Winner of the 2010 Pulitzer Prize for General Nonfiction. Revealing how close the world had come to nuclear Armageddon, this book sheds light on the frightening last chapters of the Cold War, and the legacy of the nuclear, chemical, and biological weapons that remain a threat today.
This book, which won the 2010 Pulitzer Prize for general non-fiction and is soon to be published in the UK, is in the best traditions of American long-form reportage ... Key characters are evoked in enough detail to make us care and then carry the narrative through to the end. It involves simplifications and elisions: but in this case, these are less important than the horrified fascination Hoffman... succeeds in rousing through a story at once journalistically detailed and morally alive ... Hoffman’s flowing narrative is so seductively readable that it seems destined for a conclusion which resolves all.
... authoritative and chilling ... a readable, many-tentacled account of the decades-long military standoff between the United States and the Soviet Union ... What’s particularly valuable about Mr. Hoffman’s book, however, is the skill with which he narrows his focus (and his indefatigable reporting) down to a few essential areas. Thanks to interviews and new documents, he provides the fullest — and quite frankly the most terrifying — account to date of the enormous and covert Soviet biological weapons program, developed in defiance of international treaties at the same time that the Soviets appeared to be earnestly interested in reducing their weapons stockpile ... Mr. Hoffman has an eye for bleak, jagged details ... Mr. Hoffman is so careful not to bore his readers that he sometimes underestimates them, verging closer to Tom Clancy than to John Lewis Gaddis. More synthesis and cerebration would have made this good book better.
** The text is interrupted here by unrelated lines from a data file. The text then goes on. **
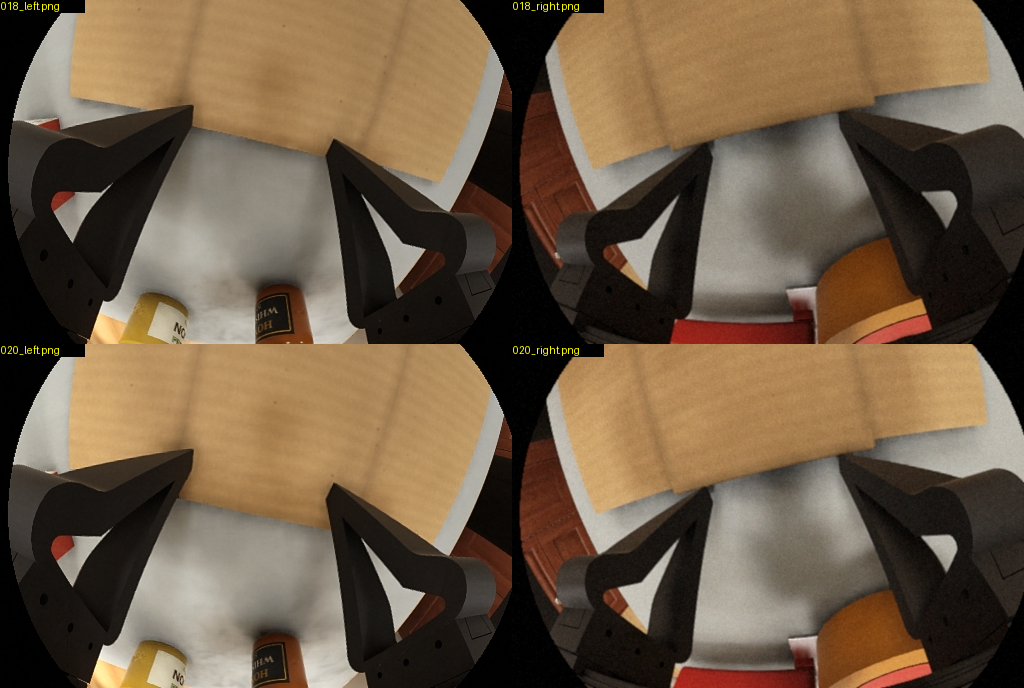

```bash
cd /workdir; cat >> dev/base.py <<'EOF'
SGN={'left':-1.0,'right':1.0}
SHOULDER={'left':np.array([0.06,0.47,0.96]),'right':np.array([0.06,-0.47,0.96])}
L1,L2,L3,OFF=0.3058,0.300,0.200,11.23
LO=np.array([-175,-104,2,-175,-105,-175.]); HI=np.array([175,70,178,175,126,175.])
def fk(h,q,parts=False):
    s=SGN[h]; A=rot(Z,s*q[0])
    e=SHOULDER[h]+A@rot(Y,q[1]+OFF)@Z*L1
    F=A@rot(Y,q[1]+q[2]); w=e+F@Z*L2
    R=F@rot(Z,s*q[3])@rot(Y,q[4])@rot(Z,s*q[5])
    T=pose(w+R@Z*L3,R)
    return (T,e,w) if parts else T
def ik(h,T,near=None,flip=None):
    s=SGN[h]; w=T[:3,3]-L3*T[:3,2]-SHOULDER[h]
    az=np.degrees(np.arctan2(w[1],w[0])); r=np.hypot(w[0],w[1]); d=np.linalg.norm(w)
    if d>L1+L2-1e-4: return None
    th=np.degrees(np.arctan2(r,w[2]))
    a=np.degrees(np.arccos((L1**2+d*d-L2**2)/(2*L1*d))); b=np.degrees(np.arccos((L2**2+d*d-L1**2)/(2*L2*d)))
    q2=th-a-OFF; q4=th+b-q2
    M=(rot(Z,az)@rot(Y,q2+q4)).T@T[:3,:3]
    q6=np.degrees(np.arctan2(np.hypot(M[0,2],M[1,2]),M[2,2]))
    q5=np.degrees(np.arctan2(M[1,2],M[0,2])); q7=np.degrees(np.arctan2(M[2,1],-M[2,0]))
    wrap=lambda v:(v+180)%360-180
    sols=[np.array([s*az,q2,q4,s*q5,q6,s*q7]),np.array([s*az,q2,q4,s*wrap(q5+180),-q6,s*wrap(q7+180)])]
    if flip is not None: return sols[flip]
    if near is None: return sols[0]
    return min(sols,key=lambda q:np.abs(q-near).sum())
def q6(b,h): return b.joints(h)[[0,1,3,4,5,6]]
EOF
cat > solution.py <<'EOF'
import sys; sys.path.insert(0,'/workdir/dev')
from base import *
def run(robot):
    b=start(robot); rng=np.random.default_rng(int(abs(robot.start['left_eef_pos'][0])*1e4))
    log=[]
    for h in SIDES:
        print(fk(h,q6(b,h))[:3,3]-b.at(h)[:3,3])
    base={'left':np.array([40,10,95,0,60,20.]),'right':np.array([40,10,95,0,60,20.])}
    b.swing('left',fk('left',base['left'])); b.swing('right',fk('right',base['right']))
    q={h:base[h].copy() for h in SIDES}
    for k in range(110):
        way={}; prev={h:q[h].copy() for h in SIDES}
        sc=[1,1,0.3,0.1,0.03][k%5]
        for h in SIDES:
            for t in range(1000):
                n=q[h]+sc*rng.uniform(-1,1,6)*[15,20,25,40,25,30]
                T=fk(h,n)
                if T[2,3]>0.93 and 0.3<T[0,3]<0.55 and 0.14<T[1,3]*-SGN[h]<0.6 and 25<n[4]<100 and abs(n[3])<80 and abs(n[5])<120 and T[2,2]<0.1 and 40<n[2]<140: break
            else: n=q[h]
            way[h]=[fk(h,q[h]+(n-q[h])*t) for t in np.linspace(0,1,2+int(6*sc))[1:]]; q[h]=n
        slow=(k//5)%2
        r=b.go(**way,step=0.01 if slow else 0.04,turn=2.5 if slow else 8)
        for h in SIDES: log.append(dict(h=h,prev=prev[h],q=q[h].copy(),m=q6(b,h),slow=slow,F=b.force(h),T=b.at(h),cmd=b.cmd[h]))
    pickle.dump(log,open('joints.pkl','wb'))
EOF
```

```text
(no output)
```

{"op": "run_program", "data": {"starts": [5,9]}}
... unsettling ... The Dead Hand argues convincingly that America's victory in the Cold War wasn't nearly as triumphant as the most self-congratulatory among us have tended to believe ... Hoffman's book is a chillingly modern historical tale about a collective failure with lasting consequences ... The Dead Hand at times veers too quickly from stories of spies to politicians and to scientists and varied weapons facilities, and its portrait of Reagan is surprisingly benign.